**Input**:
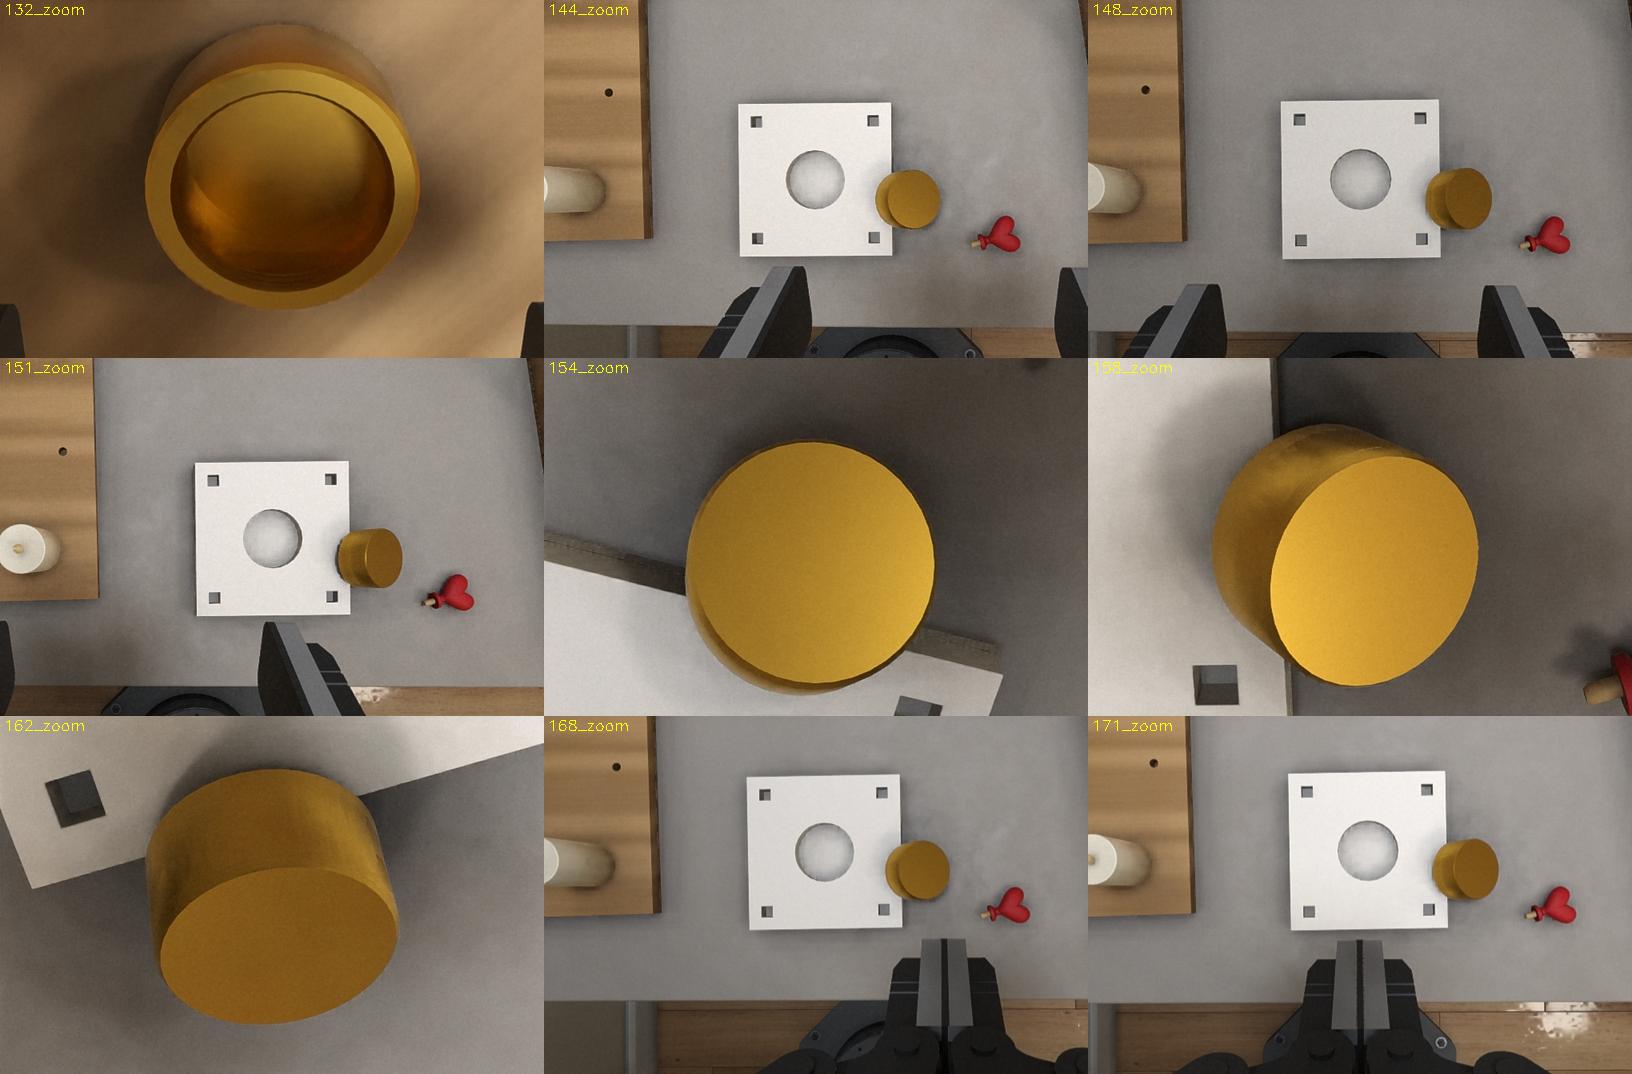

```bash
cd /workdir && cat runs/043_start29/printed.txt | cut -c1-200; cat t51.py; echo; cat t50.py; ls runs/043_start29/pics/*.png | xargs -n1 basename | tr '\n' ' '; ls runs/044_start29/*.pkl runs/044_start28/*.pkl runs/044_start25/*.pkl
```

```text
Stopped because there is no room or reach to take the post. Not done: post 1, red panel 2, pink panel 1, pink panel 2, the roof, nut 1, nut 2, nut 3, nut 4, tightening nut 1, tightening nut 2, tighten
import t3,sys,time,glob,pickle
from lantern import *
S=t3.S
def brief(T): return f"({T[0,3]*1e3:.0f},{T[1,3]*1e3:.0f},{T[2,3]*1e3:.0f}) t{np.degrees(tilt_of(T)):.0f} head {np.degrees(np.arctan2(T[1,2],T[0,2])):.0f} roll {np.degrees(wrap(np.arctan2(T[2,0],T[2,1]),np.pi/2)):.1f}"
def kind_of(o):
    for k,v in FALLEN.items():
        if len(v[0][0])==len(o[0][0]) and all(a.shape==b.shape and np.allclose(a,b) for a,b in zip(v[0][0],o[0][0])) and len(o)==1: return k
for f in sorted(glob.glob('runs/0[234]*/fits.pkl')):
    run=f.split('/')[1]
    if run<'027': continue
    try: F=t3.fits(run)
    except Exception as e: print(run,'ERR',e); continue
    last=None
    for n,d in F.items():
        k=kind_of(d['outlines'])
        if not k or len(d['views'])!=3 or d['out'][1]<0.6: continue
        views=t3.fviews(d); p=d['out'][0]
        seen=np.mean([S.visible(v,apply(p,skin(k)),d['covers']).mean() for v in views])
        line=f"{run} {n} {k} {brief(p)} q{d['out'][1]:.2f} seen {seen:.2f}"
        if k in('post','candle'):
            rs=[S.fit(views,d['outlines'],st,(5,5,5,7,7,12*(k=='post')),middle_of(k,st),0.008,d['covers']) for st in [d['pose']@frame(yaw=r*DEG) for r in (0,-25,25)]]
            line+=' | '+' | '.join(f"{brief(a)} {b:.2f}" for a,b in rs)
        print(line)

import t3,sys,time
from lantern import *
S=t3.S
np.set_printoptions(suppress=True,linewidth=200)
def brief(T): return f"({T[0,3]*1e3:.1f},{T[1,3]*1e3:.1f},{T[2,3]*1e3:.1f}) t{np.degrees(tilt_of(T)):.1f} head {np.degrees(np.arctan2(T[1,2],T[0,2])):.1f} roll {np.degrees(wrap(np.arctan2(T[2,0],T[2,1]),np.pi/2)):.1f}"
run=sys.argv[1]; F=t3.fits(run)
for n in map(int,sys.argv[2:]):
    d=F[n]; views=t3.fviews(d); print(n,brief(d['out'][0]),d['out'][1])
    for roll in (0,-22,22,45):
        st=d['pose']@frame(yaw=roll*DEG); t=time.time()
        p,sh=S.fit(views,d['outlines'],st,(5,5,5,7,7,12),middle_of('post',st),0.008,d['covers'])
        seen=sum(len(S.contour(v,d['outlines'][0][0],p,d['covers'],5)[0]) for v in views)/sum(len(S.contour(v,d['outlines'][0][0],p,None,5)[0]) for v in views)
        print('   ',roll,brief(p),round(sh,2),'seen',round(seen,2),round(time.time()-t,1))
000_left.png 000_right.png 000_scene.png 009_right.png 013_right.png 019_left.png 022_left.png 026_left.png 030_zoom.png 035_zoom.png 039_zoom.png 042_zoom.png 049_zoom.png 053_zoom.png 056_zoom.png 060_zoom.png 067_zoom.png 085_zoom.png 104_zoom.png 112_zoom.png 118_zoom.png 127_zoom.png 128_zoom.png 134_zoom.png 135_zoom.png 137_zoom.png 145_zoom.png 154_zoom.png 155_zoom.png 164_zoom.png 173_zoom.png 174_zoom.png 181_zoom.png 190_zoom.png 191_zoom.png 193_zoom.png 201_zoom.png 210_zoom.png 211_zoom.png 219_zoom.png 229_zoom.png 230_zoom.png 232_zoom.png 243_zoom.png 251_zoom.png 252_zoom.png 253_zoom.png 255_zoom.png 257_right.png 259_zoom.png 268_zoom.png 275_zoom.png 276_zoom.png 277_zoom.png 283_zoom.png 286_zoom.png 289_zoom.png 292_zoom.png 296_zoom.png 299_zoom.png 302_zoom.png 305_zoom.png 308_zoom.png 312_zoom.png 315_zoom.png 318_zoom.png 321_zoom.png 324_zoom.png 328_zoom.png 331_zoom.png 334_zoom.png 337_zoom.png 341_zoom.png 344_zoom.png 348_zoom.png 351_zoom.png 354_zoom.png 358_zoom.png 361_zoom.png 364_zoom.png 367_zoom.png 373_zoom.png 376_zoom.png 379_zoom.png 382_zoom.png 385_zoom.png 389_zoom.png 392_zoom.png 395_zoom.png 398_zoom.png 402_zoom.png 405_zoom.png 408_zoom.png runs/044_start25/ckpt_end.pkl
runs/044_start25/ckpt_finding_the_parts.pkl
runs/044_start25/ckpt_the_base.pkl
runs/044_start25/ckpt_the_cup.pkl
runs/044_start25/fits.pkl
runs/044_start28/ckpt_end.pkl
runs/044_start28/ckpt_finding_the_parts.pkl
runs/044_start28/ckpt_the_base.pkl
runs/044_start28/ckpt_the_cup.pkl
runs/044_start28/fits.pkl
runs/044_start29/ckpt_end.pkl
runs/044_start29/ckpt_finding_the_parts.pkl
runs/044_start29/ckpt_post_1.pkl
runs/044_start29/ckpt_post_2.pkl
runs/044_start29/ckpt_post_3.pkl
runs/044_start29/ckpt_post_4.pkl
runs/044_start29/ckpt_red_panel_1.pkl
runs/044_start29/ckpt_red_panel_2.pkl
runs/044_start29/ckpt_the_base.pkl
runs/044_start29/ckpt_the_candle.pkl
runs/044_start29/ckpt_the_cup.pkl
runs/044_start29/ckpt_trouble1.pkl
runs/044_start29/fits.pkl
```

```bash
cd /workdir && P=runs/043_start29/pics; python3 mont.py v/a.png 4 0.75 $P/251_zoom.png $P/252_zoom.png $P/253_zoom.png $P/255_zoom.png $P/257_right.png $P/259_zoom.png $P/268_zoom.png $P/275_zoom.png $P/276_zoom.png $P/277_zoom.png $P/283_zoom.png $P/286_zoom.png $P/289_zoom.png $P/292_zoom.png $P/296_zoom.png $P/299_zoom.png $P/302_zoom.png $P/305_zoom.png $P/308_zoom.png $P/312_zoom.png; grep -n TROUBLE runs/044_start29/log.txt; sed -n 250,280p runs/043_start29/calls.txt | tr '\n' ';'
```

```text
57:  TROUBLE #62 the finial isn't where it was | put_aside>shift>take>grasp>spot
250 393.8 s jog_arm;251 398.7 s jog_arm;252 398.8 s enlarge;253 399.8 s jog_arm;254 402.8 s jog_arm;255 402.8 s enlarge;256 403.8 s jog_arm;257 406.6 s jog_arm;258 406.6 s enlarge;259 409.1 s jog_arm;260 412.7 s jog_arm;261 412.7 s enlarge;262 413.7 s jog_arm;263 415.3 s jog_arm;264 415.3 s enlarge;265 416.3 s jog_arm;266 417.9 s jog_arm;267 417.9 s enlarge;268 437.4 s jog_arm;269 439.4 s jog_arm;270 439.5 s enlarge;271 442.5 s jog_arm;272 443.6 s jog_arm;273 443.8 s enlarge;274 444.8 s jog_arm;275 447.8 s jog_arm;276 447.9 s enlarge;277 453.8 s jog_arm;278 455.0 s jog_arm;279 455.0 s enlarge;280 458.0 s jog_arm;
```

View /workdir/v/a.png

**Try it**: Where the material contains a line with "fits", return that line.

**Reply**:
for f in sorted(glob.glob('runs/0[234]*/fits.pkl')):
    try: F=t3.fits(run)
run=sys.argv[1]; F=t3.fits(run)
runs/044_start25/fits.pkl
runs/044_start28/fits.pkl
runs/044_start29/fits.pkl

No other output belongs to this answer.